Authorities yesterday searched for a sniper who assassinated Charlie Kirk, a conservative activist and close ally of US President Donald Trump, with one bullet and then slipped away amid the mayhem resulting from the latest act of political violence to befall the US.
Kirk was killed by a gunshot from a distant rooftop at the Utah Valley University campus, where he was speaking on Wednesday, authorities said.
Federal, state and local authorities were working what they called “multiple active crime scenes.”
Photo: AP
As the search stretched into a second day, they provided little information about the shooter’s identity, motive, location or evidence, and were reviewing grainy security videos of a mysterious person in dark clothing.
“This is a dark day for our state. It’s a tragic day for our nation,” Utah Governor Spencer Cox said. “I want to be very clear this is a political assassination.”
Two people were detained on Wednesday, but neither was determined to be connected to the shooting and both were released, public safety officials said.
Photo: AP
The circumstances of the shooting drew renewed attention to an escalating threat of political violence in the US that in the past several years has cut across the ideological spectrum.
The assassination drew bipartisan condemnation, but a national reckoning over ways to prevent political grievances from manifesting as deadly violence seemed elusive.
Videos posted to social media from Utah Valley University showed Kirk speaking into a handheld microphone while sitting under a white tent emblazoned with the slogans “The American Comeback” and “Prove Me Wrong.” A shot rings out, and Kirk can be seen reaching up with his right hand as blood gushes from the left side of his neck. Stunned spectators gasp and scream before people start running away.
Photo: AP
“So much of the success we’ve had in this administration traces directly to Charlie’s ability to organize and convene,” US Vice President J.D. Vance wrote on social media about Kirk. “He didn’t just help us win in 2024, he helped us staff the entire government.”
Kirk was speaking at a debate hosted by his nonprofit political youth organization, Arizona-based Turning Point USA, at the Sorensen Center courtyard on campus.
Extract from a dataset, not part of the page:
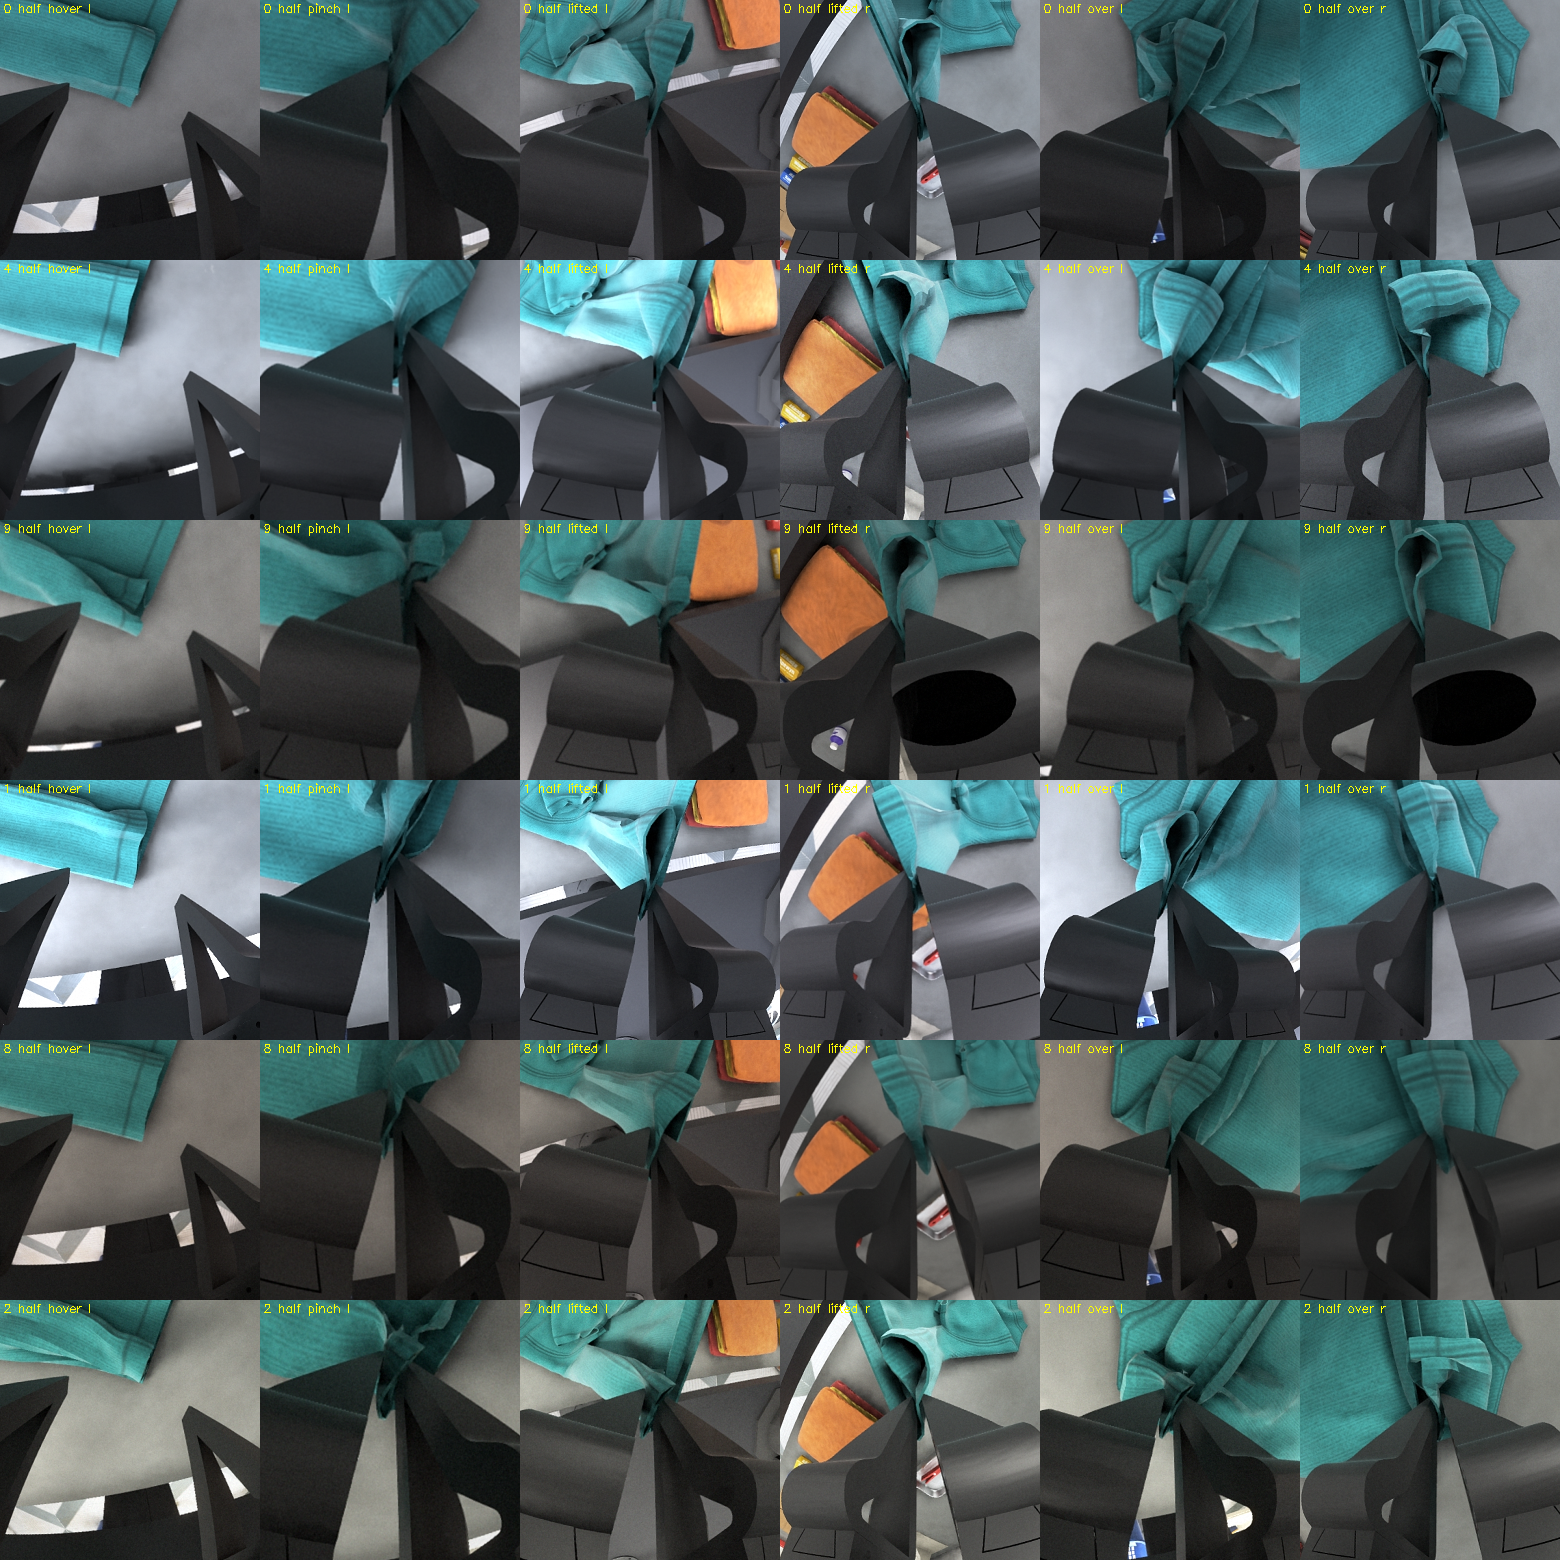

Immediately before the shooting, he was taking questions from an audience member about gun violence.
“Do you know how many transgender Americans have been mass shooters over the last 10 years?” the person asked. Kirk responded, “Too many.”
The questioner followed up: “Do you know how many mass shooters there have been in America over the last 10 years?”
“Counting or not counting gang violence?” Kirk asked.
Then the shot rang out.
The shooter, who Cox pledged would be held accountable in a state with the death penalty, wore dark clothing and fired from a building roof some distance away.
About 3,000 people were in attendance, the Utah Department of Public Safety said in a statement.
Trump announced Kirk’s death on social media and praised the 31-year-old cofounder and CEO of Turning Point as “Great, and even Legendary.”
Later, he released a recorded video from the White House in which he called Kirk a “martyr for truth and freedom.”
The shooting drew swift condemnation across the political aisle as Democratic officials joined Trump, who ordered flags lowered to half-staff and issued a presidential proclamation, and Republican allies of Kirk in decrying the violence.
“The murder of Charlie Kirk breaks my heart. My deepest sympathies are with his wife, two young children, and friends,” said Gabrielle Giffords, a former Democratic congresswoman who was wounded in a 2011 shooting in her Arizona district.
The shooting appeared poised to become part of a spike of political violence that has touched a range of ideologies and representatives of both major political parties.
The attacks include the assassination of a Minnesota state lawmaker and her husband at their house in June, the firebombing of a Colorado parade in June to demand Hamas release hostages and a fire set at the house of Pennsylvania Governor Josh Shapiro, who is Jewish, in April.
The most notorious of these events was the shooting of Trump during a Pennsylvania campaign rally last year.
“This event [Wednesday’s shooting] is horrifying, alarming, but not necessarily surprising,” said Mike Jensen, a researcher at the University of Maryland, which has tracked such violence in a terrorism database since 1970.
In the first six months of the year, the US experienced about 150 politically motivated attacks — nearly twice as many as over the same period last year, Jensen said.
“I think we are in a very, very dangerous spot right now that could quite easily escalate into more widespread civil unrest if we don’t get a hold of it,” he said. “This could absolutely serve as a kind of flash point that inspires more of it.”